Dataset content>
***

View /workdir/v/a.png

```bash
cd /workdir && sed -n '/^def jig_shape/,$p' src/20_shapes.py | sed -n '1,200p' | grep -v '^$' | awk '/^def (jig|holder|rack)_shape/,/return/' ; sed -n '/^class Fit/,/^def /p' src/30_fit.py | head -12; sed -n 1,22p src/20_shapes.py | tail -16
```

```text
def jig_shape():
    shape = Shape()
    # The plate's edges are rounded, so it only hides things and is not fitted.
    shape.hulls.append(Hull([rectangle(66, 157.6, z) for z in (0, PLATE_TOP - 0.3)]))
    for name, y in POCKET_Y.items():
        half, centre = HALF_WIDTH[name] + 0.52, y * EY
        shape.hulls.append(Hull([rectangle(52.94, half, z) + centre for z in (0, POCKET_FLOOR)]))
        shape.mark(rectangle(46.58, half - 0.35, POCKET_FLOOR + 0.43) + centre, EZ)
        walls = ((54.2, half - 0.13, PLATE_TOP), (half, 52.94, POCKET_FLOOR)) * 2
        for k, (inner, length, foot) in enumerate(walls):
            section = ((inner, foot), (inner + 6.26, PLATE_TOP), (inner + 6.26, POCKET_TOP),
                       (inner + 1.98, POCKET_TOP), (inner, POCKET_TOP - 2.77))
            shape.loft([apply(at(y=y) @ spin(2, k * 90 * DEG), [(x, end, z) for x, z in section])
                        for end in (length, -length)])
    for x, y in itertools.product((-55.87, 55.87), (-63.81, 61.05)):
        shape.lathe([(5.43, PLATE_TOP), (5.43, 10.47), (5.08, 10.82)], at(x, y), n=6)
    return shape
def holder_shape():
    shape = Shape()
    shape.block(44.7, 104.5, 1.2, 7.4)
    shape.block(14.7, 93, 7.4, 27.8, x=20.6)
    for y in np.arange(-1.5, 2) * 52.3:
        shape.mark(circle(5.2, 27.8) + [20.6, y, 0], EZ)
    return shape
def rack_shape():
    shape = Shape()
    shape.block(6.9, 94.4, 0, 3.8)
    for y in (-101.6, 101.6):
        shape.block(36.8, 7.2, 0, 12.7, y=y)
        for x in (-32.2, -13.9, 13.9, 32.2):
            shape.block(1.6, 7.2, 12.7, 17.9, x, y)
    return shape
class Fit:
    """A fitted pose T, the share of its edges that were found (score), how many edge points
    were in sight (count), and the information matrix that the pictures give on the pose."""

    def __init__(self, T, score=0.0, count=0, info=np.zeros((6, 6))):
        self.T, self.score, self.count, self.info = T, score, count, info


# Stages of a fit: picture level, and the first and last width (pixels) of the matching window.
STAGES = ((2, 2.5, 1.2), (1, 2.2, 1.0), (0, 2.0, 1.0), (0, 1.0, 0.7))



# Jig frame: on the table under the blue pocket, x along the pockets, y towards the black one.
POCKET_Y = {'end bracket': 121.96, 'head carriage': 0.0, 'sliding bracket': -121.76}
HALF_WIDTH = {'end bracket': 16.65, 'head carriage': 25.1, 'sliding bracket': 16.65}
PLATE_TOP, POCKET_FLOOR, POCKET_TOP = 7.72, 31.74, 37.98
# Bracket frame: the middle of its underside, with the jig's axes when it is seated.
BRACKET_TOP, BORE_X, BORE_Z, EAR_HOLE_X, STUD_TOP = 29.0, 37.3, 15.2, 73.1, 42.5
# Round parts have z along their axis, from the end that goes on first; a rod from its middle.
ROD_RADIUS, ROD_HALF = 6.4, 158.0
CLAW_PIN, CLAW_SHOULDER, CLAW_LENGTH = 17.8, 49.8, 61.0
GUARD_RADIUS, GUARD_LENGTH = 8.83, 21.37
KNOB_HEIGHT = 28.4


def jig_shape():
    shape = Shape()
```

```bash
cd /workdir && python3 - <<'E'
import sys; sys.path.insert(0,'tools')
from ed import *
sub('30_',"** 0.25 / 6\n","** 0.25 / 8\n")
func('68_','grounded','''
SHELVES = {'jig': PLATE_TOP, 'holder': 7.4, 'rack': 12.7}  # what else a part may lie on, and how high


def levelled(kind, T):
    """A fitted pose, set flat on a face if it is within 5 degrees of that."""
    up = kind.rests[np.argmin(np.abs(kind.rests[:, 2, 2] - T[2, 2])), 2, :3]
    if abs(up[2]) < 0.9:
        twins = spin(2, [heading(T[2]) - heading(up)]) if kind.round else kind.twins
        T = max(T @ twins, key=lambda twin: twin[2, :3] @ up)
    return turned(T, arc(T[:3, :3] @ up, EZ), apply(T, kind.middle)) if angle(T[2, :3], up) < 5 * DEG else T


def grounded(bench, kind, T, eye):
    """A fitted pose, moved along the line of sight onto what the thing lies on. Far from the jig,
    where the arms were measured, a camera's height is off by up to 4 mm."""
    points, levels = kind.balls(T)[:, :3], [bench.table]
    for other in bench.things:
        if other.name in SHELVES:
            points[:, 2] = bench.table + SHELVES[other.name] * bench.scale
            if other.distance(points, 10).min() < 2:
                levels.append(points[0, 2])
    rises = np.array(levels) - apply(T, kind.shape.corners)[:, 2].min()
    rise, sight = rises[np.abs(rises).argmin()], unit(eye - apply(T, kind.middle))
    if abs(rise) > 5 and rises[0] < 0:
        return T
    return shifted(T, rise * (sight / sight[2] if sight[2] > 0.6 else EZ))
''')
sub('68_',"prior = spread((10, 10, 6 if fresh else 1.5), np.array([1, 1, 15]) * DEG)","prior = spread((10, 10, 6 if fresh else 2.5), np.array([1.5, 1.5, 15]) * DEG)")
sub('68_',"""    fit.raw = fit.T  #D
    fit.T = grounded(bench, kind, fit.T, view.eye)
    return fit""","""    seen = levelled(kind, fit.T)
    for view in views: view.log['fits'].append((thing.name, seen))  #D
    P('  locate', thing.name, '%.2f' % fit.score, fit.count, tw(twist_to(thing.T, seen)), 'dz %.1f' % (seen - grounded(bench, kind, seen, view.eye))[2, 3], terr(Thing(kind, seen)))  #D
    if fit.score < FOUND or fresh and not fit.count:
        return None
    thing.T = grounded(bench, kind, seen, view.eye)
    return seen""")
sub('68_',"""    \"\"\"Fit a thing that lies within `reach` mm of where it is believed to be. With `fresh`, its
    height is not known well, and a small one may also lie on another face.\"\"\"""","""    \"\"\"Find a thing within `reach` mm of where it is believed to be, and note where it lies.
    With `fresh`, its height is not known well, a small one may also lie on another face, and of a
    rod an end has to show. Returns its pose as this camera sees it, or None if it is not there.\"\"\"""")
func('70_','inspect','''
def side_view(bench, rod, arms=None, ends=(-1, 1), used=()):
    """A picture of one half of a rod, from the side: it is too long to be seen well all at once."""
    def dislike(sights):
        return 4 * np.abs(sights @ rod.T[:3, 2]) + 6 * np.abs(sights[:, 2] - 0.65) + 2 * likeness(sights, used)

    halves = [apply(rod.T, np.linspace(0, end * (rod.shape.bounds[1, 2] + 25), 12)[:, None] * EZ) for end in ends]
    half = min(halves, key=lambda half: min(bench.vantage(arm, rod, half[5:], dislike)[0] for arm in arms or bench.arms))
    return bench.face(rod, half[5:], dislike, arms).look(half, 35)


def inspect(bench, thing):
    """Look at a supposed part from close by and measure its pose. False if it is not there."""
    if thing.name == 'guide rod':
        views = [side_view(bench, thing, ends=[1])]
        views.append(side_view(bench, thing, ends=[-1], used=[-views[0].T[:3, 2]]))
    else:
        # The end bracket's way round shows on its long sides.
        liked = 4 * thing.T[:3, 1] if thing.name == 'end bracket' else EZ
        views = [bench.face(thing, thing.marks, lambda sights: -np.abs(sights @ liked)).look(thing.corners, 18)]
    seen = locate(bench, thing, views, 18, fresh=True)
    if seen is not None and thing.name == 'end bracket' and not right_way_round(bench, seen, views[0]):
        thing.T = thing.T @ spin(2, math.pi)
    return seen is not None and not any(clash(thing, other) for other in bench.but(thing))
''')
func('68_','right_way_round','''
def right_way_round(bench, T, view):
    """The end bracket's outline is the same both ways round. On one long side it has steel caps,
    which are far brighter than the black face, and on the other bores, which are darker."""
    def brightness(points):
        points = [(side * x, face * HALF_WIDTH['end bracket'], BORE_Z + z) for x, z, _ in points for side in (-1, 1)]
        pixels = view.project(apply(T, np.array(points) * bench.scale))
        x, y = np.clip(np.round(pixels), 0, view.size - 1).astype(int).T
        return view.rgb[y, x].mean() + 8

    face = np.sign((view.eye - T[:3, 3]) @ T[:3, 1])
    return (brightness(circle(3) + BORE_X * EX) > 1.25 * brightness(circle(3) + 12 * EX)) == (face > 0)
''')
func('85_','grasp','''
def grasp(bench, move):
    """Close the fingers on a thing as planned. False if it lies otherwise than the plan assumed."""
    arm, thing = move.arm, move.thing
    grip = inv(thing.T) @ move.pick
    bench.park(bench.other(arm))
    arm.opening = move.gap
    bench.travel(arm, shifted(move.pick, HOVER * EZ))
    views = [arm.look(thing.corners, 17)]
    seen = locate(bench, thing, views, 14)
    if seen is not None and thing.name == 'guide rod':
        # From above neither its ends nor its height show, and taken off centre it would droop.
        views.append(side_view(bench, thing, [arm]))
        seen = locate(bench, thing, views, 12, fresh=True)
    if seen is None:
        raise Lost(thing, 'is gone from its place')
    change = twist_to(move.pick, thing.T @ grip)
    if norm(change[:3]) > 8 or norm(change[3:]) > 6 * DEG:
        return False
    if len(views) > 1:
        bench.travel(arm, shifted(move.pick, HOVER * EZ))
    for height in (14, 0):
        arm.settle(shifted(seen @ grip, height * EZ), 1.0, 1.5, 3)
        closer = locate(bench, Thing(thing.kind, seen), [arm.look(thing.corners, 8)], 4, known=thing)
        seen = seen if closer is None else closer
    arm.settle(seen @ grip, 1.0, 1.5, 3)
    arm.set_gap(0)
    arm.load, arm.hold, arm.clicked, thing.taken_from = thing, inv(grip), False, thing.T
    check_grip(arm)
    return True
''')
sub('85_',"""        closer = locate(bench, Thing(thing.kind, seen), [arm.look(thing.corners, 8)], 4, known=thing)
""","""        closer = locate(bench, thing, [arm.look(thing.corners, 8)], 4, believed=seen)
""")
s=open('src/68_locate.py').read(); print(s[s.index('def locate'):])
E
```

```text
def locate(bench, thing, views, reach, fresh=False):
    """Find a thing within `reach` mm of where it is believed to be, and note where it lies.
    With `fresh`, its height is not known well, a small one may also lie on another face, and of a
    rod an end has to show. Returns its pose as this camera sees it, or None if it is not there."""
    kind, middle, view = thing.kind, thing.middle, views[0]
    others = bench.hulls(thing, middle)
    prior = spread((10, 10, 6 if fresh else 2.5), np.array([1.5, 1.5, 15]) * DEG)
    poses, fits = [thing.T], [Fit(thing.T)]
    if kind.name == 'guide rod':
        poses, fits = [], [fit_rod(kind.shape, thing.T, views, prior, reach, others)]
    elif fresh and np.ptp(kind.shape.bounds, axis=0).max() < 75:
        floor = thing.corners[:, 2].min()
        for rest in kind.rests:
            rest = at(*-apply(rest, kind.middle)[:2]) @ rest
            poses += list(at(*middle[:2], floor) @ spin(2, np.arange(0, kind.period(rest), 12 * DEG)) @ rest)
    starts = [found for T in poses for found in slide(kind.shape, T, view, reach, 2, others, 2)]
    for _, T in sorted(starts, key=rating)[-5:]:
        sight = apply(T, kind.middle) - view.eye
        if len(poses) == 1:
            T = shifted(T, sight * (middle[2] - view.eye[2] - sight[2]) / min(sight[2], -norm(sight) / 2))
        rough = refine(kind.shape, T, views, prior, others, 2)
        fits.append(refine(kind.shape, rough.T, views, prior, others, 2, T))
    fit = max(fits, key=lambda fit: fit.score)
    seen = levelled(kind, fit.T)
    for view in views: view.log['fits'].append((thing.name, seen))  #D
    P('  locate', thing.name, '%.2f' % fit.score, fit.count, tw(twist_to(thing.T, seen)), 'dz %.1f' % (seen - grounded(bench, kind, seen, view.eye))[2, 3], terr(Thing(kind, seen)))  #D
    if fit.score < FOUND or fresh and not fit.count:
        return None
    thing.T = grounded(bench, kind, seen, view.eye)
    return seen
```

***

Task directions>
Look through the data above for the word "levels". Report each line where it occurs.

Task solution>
    points, levels = kind.balls(T)[:, :3], [bench.table]
                levels.append(points[0, 2])
    rises = np.array(levels) - apply(T, kind.shape.corners)[:, 2].min()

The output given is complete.